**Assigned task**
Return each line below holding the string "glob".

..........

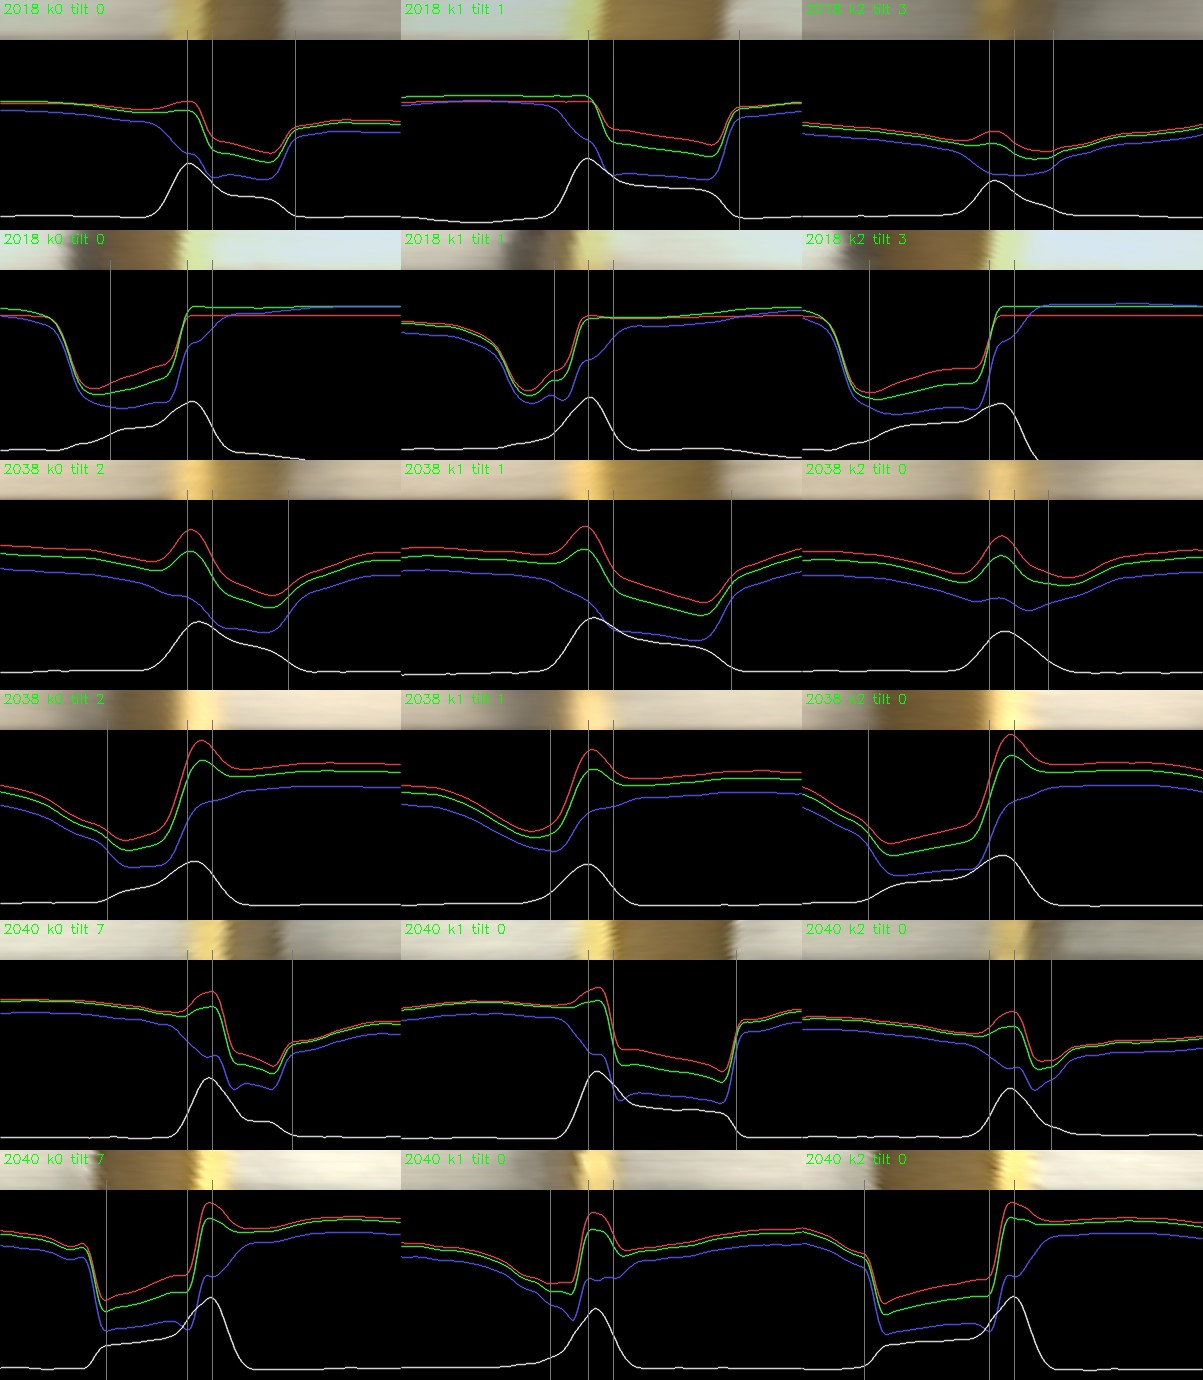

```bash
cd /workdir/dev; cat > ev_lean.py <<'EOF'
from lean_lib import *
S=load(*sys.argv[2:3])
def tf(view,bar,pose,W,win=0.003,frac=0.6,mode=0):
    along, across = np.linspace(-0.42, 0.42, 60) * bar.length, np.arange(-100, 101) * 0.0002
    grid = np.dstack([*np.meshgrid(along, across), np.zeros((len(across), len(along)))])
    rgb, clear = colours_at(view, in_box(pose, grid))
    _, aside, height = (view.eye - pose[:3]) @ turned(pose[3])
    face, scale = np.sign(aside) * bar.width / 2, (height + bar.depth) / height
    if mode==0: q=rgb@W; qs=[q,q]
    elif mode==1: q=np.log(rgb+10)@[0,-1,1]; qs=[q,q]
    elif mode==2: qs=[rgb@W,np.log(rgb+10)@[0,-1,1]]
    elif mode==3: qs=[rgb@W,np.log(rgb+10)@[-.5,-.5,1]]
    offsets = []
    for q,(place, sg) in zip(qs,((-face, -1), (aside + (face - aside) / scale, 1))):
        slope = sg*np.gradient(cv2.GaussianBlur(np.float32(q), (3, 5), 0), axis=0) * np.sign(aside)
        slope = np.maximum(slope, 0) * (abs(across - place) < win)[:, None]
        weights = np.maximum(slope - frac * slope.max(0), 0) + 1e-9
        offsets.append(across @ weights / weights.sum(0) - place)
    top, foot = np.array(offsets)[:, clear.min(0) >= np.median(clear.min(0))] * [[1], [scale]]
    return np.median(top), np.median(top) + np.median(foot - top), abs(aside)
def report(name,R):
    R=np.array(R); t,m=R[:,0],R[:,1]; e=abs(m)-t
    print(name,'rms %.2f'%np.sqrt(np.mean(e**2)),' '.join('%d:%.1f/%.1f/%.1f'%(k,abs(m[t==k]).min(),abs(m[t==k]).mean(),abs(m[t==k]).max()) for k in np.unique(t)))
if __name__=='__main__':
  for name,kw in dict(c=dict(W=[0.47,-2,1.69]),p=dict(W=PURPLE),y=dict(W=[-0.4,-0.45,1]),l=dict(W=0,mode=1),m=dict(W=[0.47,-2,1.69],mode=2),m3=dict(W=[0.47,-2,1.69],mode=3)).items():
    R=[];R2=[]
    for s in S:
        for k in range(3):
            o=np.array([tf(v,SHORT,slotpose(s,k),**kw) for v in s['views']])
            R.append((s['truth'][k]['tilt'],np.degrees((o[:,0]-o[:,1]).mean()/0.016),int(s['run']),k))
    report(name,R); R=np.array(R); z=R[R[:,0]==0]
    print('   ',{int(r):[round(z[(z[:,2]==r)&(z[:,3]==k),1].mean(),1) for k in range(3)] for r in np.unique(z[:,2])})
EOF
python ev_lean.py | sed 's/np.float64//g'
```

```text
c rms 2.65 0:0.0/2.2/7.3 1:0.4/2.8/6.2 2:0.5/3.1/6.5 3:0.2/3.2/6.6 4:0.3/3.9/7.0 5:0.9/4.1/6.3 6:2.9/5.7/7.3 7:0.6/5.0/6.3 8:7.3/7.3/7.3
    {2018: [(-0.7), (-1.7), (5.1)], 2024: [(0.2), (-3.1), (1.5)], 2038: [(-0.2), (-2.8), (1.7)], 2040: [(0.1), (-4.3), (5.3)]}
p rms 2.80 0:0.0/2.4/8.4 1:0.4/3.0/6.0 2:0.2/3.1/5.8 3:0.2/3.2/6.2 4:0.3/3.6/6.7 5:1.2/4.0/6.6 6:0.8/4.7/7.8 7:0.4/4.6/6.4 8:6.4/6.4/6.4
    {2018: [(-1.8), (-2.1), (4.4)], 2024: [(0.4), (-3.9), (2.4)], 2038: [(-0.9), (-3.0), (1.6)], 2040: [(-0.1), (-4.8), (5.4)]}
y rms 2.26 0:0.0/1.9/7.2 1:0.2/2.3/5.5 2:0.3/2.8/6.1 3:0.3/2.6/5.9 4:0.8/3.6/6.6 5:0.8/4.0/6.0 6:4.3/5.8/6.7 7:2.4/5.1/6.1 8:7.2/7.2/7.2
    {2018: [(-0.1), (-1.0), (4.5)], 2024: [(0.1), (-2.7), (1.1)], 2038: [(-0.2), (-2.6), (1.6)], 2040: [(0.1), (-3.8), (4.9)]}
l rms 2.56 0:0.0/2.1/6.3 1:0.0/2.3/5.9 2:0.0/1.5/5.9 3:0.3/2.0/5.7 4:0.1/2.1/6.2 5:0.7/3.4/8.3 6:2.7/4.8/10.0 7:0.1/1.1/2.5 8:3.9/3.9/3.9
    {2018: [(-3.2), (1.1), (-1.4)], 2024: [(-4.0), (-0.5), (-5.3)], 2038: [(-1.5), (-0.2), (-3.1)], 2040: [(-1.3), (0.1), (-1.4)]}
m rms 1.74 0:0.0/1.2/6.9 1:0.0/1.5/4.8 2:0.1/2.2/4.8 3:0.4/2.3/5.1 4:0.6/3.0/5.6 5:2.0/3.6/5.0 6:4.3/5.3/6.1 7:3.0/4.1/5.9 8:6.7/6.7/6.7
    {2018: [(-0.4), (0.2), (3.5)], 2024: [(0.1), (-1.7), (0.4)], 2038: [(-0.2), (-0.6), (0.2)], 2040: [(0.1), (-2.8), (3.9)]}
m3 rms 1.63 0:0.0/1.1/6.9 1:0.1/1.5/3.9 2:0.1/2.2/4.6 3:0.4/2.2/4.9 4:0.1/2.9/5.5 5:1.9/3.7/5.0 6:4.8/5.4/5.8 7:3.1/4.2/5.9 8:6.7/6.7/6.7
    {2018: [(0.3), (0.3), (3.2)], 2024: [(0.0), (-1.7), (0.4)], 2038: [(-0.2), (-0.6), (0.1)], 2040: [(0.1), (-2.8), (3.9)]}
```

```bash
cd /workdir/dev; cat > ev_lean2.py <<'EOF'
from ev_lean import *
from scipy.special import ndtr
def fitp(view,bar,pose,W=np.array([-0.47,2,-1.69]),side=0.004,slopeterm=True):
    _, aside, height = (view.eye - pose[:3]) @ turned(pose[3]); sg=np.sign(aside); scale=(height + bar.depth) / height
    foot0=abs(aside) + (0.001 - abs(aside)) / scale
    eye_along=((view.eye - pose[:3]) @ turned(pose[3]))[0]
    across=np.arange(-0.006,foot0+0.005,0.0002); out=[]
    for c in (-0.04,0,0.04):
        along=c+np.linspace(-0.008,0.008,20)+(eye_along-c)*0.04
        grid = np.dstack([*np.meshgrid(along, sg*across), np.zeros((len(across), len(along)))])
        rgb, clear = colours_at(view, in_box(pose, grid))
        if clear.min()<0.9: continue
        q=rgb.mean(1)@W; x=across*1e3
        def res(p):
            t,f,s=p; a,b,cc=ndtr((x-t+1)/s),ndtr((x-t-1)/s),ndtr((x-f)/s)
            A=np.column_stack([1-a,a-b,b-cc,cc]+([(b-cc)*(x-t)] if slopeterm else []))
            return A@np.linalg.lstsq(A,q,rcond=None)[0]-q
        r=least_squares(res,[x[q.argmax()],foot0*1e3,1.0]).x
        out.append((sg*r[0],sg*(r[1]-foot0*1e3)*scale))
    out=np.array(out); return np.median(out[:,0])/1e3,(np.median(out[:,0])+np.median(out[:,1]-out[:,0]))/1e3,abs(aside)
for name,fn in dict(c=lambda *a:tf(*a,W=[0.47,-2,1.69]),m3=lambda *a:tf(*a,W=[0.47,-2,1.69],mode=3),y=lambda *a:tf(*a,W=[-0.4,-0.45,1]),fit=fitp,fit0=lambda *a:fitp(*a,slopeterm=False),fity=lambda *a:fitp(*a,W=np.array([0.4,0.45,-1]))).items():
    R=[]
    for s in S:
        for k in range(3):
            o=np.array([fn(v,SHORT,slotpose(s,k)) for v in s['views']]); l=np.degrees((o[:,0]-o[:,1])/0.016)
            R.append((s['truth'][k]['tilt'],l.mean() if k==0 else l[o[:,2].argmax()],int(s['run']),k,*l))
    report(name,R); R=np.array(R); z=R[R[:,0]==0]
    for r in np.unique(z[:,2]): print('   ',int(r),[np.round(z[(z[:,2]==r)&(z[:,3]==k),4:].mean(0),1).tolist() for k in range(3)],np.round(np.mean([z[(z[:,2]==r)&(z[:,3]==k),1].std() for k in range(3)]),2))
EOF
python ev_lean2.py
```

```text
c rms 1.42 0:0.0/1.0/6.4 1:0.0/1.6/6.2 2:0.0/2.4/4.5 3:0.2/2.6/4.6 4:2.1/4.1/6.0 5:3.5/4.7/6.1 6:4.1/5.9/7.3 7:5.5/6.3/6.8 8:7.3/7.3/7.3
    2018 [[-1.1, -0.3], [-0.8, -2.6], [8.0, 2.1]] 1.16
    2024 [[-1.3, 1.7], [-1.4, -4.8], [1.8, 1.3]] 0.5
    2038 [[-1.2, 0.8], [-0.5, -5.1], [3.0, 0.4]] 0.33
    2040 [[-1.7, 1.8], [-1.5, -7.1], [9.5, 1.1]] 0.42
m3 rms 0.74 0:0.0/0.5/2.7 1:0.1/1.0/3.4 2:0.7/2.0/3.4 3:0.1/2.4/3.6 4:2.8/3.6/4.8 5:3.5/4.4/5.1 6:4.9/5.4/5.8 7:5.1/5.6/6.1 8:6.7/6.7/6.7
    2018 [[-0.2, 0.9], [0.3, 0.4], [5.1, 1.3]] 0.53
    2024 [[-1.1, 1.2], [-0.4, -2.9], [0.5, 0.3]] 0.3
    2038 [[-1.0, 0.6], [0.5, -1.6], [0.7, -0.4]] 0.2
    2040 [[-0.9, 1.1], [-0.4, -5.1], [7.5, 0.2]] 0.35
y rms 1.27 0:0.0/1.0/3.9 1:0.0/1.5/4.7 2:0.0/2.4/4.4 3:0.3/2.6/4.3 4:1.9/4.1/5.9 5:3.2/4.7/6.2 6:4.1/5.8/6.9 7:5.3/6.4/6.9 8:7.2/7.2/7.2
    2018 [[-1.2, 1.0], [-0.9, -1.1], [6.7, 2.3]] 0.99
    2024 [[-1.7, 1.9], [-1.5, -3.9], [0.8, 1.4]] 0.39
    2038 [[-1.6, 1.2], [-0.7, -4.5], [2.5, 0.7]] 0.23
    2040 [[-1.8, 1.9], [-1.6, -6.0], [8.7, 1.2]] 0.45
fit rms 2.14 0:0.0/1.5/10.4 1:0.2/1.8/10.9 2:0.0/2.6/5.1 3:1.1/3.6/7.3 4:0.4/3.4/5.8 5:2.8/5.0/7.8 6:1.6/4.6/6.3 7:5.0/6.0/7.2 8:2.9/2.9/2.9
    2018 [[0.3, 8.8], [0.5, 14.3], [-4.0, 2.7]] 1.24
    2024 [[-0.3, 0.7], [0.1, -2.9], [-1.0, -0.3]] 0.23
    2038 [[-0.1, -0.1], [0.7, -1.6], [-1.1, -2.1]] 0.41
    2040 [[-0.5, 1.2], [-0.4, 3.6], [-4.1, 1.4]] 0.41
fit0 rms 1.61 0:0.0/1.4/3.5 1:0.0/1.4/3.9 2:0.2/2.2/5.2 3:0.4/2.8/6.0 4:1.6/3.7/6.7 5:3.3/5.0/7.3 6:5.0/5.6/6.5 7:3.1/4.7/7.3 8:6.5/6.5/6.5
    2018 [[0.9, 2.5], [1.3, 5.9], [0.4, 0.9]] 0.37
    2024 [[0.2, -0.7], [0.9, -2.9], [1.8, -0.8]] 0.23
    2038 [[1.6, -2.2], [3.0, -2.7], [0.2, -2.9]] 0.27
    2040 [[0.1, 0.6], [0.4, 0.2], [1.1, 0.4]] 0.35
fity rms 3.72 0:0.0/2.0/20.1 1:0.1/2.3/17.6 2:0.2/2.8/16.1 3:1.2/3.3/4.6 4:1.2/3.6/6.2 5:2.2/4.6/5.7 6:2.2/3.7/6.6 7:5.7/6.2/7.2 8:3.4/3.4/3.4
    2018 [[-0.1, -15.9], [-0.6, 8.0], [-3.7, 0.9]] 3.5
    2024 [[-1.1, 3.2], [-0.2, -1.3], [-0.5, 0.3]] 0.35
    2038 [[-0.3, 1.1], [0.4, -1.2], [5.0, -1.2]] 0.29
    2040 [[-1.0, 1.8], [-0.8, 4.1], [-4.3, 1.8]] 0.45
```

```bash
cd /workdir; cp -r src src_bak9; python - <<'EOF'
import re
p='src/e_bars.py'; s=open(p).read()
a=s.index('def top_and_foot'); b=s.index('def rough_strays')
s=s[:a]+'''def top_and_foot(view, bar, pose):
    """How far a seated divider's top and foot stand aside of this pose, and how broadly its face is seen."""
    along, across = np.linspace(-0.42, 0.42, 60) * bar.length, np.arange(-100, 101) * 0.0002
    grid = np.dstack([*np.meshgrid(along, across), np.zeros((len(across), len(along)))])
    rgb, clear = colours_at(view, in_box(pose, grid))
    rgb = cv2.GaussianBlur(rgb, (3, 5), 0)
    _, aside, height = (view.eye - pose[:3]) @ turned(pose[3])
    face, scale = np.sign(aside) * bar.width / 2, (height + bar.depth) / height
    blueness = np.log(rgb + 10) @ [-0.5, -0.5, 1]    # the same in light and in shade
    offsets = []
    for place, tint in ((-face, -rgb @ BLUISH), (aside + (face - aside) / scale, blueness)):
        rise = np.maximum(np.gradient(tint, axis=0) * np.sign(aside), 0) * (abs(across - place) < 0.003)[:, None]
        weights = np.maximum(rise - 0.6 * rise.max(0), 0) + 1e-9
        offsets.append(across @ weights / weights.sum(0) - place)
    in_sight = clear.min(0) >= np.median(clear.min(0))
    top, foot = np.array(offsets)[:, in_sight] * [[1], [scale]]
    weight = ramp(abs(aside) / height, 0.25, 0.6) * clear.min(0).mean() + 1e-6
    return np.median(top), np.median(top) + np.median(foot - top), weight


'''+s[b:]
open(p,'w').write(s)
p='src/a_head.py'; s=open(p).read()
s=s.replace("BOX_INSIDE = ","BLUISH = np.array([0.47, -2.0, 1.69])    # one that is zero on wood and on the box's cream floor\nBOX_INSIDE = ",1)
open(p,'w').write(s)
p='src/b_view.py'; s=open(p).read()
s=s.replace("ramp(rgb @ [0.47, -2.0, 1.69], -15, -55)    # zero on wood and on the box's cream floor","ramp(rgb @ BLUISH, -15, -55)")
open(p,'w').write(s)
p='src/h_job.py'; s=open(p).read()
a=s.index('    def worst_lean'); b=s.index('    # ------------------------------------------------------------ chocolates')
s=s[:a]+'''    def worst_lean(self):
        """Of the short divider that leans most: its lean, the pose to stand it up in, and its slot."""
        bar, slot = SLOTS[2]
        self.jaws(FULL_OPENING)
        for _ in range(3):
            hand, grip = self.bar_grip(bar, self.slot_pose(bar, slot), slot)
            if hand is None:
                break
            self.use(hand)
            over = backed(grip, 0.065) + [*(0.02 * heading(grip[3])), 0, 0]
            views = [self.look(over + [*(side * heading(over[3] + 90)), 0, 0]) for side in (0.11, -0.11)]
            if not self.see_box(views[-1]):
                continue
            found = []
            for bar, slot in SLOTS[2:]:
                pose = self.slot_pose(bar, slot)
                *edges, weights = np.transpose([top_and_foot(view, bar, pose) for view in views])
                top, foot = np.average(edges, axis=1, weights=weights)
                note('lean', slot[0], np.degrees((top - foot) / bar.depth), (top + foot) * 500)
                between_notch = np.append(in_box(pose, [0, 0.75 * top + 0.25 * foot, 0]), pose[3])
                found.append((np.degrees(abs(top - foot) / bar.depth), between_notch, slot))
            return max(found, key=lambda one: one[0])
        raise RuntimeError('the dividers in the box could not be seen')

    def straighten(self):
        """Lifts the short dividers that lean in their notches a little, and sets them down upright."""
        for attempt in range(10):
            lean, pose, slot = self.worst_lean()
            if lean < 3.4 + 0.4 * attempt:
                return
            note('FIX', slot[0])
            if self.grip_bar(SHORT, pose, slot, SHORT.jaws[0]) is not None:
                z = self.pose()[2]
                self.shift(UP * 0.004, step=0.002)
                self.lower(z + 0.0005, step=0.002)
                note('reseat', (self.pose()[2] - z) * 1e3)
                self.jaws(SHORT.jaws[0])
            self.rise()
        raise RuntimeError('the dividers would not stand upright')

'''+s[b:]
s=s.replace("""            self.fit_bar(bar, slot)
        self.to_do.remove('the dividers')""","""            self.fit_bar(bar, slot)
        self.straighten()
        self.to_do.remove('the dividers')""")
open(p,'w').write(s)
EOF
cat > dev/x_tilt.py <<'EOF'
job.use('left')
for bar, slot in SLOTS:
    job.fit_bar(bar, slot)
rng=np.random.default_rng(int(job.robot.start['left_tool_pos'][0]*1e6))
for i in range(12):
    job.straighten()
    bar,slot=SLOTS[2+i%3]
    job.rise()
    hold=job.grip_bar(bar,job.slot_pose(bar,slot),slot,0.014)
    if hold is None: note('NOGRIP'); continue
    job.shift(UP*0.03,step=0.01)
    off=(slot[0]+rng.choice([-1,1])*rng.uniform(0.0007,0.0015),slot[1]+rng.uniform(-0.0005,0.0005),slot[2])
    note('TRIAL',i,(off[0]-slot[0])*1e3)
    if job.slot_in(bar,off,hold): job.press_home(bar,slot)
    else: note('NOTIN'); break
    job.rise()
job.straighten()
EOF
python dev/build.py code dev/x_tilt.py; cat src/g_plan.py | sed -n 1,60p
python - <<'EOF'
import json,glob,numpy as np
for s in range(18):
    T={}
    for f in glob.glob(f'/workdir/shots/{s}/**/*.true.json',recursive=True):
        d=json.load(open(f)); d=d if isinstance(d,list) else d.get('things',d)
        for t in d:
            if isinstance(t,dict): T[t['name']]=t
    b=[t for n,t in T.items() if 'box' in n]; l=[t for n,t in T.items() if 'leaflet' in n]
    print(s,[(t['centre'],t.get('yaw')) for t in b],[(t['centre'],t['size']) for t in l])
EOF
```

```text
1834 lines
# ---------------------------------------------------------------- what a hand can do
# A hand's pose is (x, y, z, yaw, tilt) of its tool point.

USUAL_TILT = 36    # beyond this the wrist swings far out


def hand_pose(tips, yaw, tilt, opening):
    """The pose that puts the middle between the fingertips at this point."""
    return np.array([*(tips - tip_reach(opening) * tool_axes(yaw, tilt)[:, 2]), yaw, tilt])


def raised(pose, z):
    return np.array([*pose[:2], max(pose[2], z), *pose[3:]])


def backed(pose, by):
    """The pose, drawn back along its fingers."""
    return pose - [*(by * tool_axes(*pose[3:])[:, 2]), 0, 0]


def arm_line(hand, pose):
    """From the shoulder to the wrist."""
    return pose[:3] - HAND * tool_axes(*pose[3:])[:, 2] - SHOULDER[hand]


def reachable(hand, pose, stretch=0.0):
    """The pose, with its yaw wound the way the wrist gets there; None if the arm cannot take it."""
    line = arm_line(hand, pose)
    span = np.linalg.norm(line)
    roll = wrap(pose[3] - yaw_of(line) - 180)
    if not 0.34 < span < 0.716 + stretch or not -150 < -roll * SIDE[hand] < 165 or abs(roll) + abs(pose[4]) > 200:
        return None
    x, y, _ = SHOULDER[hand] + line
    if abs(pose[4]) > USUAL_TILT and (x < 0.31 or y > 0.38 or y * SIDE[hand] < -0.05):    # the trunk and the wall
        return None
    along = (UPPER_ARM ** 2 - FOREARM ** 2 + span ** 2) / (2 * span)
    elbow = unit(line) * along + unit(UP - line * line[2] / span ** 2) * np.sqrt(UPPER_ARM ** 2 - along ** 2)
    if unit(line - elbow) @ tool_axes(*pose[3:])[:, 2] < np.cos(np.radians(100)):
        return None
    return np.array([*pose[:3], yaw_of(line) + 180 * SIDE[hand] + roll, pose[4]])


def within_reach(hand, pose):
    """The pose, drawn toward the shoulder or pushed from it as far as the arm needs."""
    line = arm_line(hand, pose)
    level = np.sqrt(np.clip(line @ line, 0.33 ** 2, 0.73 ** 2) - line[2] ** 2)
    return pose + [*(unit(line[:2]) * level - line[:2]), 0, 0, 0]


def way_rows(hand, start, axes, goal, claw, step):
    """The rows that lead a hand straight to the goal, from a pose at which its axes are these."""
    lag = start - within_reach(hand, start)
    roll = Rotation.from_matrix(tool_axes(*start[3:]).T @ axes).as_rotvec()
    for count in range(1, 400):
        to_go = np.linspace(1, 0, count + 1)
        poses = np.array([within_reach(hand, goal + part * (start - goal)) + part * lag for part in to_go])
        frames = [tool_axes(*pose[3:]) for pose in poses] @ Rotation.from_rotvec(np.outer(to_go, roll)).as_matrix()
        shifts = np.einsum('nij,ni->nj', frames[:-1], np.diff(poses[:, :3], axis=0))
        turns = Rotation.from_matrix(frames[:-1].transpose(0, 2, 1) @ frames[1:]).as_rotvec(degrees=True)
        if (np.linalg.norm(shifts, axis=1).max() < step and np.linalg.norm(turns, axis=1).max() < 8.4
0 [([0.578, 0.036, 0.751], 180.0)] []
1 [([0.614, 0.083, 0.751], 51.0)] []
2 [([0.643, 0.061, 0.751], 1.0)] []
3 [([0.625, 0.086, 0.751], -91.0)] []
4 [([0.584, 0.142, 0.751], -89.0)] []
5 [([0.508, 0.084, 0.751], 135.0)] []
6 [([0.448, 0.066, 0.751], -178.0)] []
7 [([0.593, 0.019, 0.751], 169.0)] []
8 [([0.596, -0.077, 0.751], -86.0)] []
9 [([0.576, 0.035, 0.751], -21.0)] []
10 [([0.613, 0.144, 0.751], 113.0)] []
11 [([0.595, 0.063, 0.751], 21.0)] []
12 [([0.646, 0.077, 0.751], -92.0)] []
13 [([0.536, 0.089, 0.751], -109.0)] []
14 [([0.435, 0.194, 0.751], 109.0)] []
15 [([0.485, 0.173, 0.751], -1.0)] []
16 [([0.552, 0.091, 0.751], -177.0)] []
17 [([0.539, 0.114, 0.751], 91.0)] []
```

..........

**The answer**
import json,glob,numpy as np
    for f in glob.glob(f'/workdir/shots/{s}/**/*.true.json',recursive=True):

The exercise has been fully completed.